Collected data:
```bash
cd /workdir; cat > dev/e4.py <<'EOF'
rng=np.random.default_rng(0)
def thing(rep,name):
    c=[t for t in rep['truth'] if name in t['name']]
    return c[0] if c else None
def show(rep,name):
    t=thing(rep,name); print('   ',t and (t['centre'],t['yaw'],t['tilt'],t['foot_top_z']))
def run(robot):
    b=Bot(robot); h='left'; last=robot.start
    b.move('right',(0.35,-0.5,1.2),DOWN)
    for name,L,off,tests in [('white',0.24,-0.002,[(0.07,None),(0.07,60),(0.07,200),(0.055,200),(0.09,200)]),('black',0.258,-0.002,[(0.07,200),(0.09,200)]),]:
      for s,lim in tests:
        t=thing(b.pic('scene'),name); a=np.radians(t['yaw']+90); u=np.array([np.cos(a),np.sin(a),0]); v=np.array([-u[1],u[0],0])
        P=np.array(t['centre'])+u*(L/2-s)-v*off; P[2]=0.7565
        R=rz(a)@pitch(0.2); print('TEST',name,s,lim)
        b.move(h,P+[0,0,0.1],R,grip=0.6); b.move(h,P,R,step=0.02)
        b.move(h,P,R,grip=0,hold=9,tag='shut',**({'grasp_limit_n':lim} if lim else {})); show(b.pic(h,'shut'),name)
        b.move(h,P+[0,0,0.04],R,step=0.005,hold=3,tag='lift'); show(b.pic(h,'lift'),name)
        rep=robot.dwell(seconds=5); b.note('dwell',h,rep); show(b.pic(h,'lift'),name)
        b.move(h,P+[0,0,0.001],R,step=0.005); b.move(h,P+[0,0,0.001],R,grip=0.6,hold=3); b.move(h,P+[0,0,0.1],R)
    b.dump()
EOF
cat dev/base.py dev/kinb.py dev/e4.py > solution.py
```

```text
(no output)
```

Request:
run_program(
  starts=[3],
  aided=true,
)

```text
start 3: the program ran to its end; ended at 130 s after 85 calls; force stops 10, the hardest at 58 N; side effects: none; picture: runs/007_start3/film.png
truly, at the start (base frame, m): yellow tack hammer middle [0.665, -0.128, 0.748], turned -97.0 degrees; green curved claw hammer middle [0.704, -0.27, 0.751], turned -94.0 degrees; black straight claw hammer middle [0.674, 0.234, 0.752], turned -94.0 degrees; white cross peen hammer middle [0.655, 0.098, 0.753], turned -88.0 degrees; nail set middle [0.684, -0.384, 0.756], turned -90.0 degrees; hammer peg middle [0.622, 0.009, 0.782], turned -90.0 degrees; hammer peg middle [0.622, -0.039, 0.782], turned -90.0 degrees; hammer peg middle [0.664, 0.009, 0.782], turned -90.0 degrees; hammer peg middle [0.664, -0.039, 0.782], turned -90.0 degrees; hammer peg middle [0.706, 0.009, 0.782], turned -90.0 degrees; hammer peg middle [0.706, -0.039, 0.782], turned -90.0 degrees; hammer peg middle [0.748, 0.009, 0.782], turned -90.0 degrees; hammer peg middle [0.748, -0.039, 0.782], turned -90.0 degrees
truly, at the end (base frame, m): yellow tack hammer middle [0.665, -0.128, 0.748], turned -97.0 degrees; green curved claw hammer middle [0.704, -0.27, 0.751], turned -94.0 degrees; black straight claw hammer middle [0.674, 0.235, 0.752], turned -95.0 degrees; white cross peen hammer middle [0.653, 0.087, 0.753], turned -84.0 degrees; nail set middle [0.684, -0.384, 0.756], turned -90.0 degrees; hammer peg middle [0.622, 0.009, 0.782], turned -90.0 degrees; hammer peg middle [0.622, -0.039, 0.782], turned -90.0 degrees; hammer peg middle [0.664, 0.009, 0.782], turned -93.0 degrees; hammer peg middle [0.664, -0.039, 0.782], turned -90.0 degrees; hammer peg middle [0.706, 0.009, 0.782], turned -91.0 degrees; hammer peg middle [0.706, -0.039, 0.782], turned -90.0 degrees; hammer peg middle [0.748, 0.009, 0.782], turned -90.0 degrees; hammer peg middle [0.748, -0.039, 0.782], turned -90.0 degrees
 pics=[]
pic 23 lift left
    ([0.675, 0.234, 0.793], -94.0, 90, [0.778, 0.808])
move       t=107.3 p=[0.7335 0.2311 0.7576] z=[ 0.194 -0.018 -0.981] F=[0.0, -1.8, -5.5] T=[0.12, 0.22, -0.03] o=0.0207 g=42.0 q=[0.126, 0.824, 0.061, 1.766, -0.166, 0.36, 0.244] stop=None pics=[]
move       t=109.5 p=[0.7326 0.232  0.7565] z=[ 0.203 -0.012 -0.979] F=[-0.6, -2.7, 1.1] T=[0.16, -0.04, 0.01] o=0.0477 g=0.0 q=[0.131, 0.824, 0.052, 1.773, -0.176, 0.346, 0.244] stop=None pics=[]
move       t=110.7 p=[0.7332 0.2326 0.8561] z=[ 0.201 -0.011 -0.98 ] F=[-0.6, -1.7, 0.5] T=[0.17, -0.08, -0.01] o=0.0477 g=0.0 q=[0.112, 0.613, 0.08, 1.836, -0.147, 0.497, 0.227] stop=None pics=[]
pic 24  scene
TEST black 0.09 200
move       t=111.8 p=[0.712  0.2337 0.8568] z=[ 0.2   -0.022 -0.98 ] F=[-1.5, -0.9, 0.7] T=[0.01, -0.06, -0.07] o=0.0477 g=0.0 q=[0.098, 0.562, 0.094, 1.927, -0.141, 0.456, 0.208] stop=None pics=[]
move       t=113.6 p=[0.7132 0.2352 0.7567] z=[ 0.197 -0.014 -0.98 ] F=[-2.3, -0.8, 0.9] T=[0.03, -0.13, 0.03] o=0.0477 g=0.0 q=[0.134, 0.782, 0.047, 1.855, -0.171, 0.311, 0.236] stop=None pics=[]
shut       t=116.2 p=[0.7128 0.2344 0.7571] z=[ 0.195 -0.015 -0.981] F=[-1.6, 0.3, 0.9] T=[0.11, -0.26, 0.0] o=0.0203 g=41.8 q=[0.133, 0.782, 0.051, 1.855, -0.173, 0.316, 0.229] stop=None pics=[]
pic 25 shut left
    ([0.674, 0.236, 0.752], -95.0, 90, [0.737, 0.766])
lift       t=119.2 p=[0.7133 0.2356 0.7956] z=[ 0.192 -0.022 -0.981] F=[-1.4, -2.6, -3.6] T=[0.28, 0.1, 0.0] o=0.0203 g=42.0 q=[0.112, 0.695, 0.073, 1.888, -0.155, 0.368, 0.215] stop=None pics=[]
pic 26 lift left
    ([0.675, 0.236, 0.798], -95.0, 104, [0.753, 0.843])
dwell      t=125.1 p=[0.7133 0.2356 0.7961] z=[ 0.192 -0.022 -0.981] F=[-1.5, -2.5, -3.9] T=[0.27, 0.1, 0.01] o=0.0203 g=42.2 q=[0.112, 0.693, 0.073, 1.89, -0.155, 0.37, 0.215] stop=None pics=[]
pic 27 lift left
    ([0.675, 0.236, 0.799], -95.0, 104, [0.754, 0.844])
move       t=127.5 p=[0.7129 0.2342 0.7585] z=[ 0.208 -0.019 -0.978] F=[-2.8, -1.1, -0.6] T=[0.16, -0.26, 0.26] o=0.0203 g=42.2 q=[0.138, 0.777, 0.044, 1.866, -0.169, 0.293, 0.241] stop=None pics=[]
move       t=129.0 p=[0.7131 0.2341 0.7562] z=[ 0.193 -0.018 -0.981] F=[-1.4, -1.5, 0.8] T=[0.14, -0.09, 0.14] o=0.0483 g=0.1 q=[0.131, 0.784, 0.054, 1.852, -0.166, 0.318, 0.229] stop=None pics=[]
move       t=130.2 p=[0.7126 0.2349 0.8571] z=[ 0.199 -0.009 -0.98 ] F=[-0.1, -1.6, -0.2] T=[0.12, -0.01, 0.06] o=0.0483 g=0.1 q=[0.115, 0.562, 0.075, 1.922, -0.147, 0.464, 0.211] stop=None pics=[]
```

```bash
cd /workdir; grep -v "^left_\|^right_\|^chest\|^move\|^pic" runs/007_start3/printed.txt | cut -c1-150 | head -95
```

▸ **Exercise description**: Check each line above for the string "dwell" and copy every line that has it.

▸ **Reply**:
        rep=robot.dwell(seconds=5); b.note('dwell',h,rep); show(b.pic(h,'lift'),name)
dwell      t=125.1 p=[0.7133 0.2356 0.7961] z=[ 0.192 -0.022 -0.981] F=[-1.5, -2.5, -3.9] T=[0.27, 0.1, 0.01] o=0.0203 g=42.2 q=[0.112, 0.693, 0.073, 1.89, -0.155, 0.37, 0.215] stop=None pics=[]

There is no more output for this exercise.